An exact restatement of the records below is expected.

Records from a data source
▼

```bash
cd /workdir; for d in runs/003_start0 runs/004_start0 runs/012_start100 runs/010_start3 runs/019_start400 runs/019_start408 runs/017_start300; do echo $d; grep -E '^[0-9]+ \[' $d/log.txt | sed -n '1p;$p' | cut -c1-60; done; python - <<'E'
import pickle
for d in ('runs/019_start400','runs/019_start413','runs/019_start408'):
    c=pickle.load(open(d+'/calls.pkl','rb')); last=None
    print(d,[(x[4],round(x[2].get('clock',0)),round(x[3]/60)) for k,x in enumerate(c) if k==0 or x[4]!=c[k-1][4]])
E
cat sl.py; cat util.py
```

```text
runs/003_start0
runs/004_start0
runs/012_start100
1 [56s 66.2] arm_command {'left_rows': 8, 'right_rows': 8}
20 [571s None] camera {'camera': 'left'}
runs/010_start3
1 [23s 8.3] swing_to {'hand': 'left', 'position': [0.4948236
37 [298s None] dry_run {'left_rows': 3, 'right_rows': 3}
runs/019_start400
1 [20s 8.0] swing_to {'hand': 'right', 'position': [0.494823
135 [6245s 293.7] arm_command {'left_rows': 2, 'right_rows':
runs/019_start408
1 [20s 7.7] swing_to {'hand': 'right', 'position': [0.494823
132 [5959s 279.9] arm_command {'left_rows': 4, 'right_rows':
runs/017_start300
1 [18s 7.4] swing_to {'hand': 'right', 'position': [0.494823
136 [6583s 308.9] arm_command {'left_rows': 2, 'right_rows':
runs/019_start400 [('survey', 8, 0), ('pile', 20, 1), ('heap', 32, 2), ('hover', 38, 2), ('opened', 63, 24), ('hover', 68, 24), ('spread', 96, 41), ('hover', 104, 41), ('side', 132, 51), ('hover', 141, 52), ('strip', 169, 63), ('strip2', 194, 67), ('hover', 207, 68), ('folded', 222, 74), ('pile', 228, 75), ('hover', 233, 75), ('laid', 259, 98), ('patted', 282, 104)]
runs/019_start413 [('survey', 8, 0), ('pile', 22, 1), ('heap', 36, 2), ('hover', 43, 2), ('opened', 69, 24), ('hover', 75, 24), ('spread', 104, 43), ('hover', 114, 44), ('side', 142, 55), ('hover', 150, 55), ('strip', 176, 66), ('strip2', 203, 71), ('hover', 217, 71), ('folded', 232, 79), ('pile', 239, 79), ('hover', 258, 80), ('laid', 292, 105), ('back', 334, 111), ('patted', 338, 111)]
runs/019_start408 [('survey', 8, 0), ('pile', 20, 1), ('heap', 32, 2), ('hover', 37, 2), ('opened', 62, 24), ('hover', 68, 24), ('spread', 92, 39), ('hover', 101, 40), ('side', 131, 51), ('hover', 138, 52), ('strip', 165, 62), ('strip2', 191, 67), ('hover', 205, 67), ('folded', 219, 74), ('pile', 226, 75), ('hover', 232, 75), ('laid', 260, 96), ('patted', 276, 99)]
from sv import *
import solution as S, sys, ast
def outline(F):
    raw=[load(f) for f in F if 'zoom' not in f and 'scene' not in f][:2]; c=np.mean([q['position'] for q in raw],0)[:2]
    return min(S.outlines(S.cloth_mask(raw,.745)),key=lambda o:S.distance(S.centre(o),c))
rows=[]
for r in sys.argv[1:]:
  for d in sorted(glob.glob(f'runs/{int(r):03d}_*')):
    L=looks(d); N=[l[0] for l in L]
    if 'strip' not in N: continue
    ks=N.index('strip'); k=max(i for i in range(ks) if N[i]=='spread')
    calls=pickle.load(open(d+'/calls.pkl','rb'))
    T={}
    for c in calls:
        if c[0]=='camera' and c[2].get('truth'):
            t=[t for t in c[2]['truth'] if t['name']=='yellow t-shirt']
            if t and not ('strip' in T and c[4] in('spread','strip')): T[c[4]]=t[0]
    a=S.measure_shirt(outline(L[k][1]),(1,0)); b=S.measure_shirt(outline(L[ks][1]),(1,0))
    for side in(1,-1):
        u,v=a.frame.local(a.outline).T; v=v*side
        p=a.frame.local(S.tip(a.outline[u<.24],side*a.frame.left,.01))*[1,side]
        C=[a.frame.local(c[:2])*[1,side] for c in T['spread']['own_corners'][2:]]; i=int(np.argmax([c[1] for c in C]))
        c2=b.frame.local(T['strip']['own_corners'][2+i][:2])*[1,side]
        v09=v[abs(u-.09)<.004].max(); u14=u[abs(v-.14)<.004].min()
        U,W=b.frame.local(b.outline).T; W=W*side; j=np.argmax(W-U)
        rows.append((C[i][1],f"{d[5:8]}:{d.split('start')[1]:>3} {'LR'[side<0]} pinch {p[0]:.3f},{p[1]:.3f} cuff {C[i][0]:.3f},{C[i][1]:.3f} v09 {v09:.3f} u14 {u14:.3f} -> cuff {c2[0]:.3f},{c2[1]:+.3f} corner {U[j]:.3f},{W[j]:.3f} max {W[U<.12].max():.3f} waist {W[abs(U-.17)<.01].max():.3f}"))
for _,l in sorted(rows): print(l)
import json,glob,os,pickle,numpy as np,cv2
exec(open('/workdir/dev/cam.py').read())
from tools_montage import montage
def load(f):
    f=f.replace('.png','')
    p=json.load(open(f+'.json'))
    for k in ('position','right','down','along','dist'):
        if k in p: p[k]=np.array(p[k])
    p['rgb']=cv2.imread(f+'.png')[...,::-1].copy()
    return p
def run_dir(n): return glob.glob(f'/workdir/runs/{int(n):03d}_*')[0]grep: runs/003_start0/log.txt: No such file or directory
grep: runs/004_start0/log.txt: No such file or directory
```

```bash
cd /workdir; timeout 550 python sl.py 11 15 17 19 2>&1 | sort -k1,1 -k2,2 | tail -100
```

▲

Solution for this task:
```bash
cd /workdir; for d in runs/003_start0 runs/004_start0 runs/012_start100 runs/010_start3 runs/019_start400 runs/019_start408 runs/017_start300; do echo $d; grep -E '^[0-9]+ \[' $d/log.txt | sed -n '1p;$p' | cut -c1-60; done; python - <<'E'
import pickle
for d in ('runs/019_start400','runs/019_start413','runs/019_start408'):
    c=pickle.load(open(d+'/calls.pkl','rb')); last=None
    print(d,[(x[4],round(x[2].get('clock',0)),round(x[3]/60)) for k,x in enumerate(c) if k==0 or x[4]!=c[k-1][4]])
E
cat sl.py; cat util.py
```

```text
runs/003_start0
runs/004_start0
runs/012_start100
1 [56s 66.2] arm_command {'left_rows': 8, 'right_rows': 8}
20 [571s None] camera {'camera': 'left'}
runs/010_start3
1 [23s 8.3] swing_to {'hand': 'left', 'position': [0.4948236
37 [298s None] dry_run {'left_rows': 3, 'right_rows': 3}
runs/019_start400
1 [20s 8.0] swing_to {'hand': 'right', 'position': [0.494823
135 [6245s 293.7] arm_command {'left_rows': 2, 'right_rows':
runs/019_start408
1 [20s 7.7] swing_to {'hand': 'right', 'position': [0.494823
132 [5959s 279.9] arm_command {'left_rows': 4, 'right_rows':
runs/017_start300
1 [18s 7.4] swing_to {'hand': 'right', 'position': [0.494823
136 [6583s 308.9] arm_command {'left_rows': 2, 'right_rows':
runs/019_start400 [('survey', 8, 0), ('pile', 20, 1), ('heap', 32, 2), ('hover', 38, 2), ('opened', 63, 24), ('hover', 68, 24), ('spread', 96, 41), ('hover', 104, 41), ('side', 132, 51), ('hover', 141, 52), ('strip', 169, 63), ('strip2', 194, 67), ('hover', 207, 68), ('folded', 222, 74), ('pile', 228, 75), ('hover', 233, 75), ('laid', 259, 98), ('patted', 282, 104)]
runs/019_start413 [('survey', 8, 0), ('pile', 22, 1), ('heap', 36, 2), ('hover', 43, 2), ('opened', 69, 24), ('hover', 75, 24), ('spread', 104, 43), ('hover', 114, 44), ('side', 142, 55), ('hover', 150, 55), ('strip', 176, 66), ('strip2', 203, 71), ('hover', 217, 71), ('folded', 232, 79), ('pile', 239, 79), ('hover', 258, 80), ('laid', 292, 105), ('back', 334, 111), ('patted', 338, 111)]
runs/019_start408 [('survey', 8, 0), ('pile', 20, 1), ('heap', 32, 2), ('hover', 37, 2), ('opened', 62, 24), ('hover', 68, 24), ('spread', 92, 39), ('hover', 101, 40), ('side', 131, 51), ('hover', 138, 52), ('strip', 165, 62), ('strip2', 191, 67), ('hover', 205, 67), ('folded', 219, 74), ('pile', 226, 75), ('hover', 232, 75), ('laid', 260, 96), ('patted', 276, 99)]
from sv import *
import solution as S, sys, ast
def outline(F):
    raw=[load(f) for f in F if 'zoom' not in f and 'scene' not in f][:2]; c=np.mean([q['position'] for q in raw],0)[:2]
    return min(S.outlines(S.cloth_mask(raw,.745)),key=lambda o:S.distance(S.centre(o),c))
rows=[]
for r in sys.argv[1:]:
  for d in sorted(glob.glob(f'runs/{int(r):03d}_*')):
    L=looks(d); N=[l[0] for l in L]
    if 'strip' not in N: continue
    ks=N.index('strip'); k=max(i for i in range(ks) if N[i]=='spread')
    calls=pickle.load(open(d+'/calls.pkl','rb'))
    T={}
    for c in calls:
        if c[0]=='camera' and c[2].get('truth'):
            t=[t for t in c[2]['truth'] if t['name']=='yellow t-shirt']
            if t and not ('strip' in T and c[4] in('spread','strip')): T[c[4]]=t[0]
    a=S.measure_shirt(outline(L[k][1]),(1,0)); b=S.measure_shirt(outline(L[ks][1]),(1,0))
    for side in(1,-1):
        u,v=a.frame.local(a.outline).T; v=v*side
        p=a.frame.local(S.tip(a.outline[u<.24],side*a.frame.left,.01))*[1,side]
        C=[a.frame.local(c[:2])*[1,side] for c in T['spread']['own_corners'][2:]]; i=int(np.argmax([c[1] for c in C]))
        c2=b.frame.local(T['strip']['own_corners'][2+i][:2])*[1,side]
        v09=v[abs(u-.09)<.004].max(); u14=u[abs(v-.14)<.004].min()
        U,W=b.frame.local(b.outline).T; W=W*side; j=np.argmax(W-U)
        rows.append((C[i][1],f"{d[5:8]}:{d.split('start')[1]:>3} {'LR'[side<0]} pinch {p[0]:.3f},{p[1]:.3f} cuff {C[i][0]:.3f},{C[i][1]:.3f} v09 {v09:.3f} u14 {u14:.3f} -> cuff {c2[0]:.3f},{c2[1]:+.3f} corner {U[j]:.3f},{W[j]:.3f} max {W[U<.12].max():.3f} waist {W[abs(U-.17)<.01].max():.3f}"))
for _,l in sorted(rows): print(l)
import json,glob,os,pickle,numpy as np,cv2
exec(open('/workdir/dev/cam.py').read())
from tools_montage import montage
def load(f):
    f=f.replace('.png','')
    p=json.load(open(f+'.json'))
    for k in ('position','right','down','along','dist'):
        if k in p: p[k]=np.array(p[k])
    p['rgb']=cv2.imread(f+'.png')[...,::-1].copy()
    return p
def run_dir(n): return glob.glob(f'/workdir/runs/{int(n):03d}_*')[0]grep: runs/003_start0/log.txt: No such file or directory
grep: runs/004_start0/log.txt: No such file or directory
```

```bash
cd /workdir; timeout 550 python sl.py 11 15 17 19 2>&1 | sort -k1,1 -k2,2 | tail -100
```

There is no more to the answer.